De pernas para o ar, portanto, está
esse governo que ao invés de investir em políticas para desconcentrar a terra,
taxar as grandes fortunas e criar alternativas de trabalho para as pessoas mais
pobres, acomoda-se dentro das exigências das responsabilidades fiscais, distanciado
das organizações que investiram tudo, acreditando em melhorias. Mas, pior que
isso, de pernas para o ar estão as forças partidárias progressistas (já não
sabemos se são), que ao invés de debaterem com a sociedade os problemas do
país, gastam o tempo articulando candidaturas, no meio de um mandato de um
presidente que vai de mal a pior. Tantas outras coisas estão de pernas para o
ar que cada cabeça pensante pode indicar e atualizar a relação.
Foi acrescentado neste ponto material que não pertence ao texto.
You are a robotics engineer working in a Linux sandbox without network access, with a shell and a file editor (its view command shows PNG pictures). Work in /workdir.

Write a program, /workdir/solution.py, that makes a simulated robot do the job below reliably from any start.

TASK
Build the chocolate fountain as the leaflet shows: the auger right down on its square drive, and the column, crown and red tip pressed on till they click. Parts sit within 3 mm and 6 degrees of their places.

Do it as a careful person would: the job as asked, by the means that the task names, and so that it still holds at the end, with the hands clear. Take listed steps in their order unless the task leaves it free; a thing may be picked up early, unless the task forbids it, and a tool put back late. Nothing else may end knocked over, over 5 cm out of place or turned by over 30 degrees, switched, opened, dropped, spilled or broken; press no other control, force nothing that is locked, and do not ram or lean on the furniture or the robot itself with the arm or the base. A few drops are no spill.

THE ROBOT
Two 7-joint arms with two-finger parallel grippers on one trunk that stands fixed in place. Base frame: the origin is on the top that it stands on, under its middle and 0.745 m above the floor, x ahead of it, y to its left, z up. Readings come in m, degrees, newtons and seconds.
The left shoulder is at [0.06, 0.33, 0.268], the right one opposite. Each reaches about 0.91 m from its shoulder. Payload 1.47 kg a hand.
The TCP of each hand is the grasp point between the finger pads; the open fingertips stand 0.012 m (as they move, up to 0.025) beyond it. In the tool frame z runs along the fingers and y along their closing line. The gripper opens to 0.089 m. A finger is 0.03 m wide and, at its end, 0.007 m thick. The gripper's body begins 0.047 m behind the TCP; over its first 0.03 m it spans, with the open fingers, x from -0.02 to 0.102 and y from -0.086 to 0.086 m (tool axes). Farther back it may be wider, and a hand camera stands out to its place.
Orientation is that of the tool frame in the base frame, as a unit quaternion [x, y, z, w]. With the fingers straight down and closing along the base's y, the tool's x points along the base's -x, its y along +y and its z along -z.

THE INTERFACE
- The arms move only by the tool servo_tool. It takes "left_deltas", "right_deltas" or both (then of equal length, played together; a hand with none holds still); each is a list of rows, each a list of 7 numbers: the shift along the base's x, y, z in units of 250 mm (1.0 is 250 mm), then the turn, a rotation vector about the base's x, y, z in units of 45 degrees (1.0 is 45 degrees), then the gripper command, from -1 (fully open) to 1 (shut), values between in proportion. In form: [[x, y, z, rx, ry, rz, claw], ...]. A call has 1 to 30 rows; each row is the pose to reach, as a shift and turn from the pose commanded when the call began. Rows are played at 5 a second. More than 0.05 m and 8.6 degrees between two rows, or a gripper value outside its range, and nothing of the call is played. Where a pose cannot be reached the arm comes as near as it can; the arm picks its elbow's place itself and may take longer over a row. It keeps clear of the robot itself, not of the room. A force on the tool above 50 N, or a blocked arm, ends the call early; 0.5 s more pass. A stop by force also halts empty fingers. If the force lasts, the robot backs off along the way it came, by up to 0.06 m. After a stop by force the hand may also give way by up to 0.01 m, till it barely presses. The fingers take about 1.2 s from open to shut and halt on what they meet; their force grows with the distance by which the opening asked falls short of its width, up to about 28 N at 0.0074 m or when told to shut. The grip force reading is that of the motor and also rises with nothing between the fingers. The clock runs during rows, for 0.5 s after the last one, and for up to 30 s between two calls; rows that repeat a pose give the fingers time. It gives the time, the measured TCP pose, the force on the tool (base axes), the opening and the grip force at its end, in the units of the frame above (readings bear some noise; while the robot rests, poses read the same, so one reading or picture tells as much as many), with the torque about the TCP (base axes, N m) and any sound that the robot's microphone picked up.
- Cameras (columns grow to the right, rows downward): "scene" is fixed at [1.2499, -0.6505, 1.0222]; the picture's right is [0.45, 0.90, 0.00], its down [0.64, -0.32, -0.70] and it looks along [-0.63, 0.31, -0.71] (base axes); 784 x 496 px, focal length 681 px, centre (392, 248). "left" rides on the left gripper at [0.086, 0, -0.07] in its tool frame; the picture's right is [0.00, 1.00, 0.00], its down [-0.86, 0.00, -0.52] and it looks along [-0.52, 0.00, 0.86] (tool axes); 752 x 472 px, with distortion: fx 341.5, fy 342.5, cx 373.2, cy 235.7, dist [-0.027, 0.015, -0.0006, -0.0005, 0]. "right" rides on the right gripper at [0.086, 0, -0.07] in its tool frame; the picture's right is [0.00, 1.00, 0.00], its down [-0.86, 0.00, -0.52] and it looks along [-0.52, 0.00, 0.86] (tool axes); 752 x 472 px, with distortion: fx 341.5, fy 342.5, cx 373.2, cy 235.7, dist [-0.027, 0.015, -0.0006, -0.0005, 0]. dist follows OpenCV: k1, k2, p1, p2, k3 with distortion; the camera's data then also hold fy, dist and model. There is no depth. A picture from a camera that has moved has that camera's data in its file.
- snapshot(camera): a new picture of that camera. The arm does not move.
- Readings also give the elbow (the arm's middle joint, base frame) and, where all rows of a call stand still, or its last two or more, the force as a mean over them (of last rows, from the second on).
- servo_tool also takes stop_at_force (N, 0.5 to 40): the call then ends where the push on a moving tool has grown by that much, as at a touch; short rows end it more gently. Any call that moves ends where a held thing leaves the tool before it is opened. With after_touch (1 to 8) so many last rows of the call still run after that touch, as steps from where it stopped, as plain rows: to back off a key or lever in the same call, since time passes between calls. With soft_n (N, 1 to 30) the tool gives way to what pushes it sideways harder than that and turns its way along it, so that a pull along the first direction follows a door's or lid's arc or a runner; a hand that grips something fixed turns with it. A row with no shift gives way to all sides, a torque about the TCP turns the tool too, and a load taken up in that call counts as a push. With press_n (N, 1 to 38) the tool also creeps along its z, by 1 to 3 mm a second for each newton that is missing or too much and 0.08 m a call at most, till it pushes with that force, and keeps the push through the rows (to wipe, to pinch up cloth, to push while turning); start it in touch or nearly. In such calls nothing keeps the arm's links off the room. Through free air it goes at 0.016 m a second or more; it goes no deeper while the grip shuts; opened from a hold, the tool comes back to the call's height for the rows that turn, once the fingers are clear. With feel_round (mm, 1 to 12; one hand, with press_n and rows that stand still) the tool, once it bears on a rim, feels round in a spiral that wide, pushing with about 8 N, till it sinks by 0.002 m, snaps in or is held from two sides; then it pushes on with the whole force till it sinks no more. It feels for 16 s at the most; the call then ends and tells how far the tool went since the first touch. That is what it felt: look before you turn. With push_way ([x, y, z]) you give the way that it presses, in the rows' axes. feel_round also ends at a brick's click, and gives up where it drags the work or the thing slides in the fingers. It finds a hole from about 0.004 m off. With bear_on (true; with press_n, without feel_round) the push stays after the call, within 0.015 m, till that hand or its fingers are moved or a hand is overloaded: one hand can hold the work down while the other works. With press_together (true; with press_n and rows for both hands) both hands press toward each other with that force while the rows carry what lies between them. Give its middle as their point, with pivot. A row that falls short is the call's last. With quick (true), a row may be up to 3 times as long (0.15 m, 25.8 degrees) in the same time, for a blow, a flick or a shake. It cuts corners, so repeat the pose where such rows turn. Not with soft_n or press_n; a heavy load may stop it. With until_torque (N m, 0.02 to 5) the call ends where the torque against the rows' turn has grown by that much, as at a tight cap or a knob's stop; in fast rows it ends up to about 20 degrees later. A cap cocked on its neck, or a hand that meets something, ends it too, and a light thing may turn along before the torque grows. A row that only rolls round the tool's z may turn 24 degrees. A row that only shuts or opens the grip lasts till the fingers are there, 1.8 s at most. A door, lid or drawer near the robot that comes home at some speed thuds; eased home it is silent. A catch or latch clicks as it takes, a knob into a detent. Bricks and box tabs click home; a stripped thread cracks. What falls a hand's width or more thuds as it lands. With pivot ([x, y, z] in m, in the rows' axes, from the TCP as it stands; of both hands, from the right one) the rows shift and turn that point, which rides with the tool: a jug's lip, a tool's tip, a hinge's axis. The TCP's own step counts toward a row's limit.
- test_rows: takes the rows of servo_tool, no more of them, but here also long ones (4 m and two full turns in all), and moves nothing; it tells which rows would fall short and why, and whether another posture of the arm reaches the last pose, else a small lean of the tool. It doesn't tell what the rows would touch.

Não teremos tempos fáceis pela
frente, o importante é perceber que tudo tende a ficar ruim para todos. Como as
organizações populares crescem mais em tempo de “vacas magras”, agora, que as
forças, antes de esquerda, já não têm a oferecer e pelo que tudo indica, o
ciclo da política eleitoral para as causas populares se esgotou, cabe saber o
quê e em que direção iremos reiniciar a longa marcha. “A união faz a força”;
mas é preciso ter uma razão para se unir.
Ademar
Bogo
[1] GALEANO, Eduardo. De pernas pro
ar. Porto Alegre: L&PM, 1999, p. 27.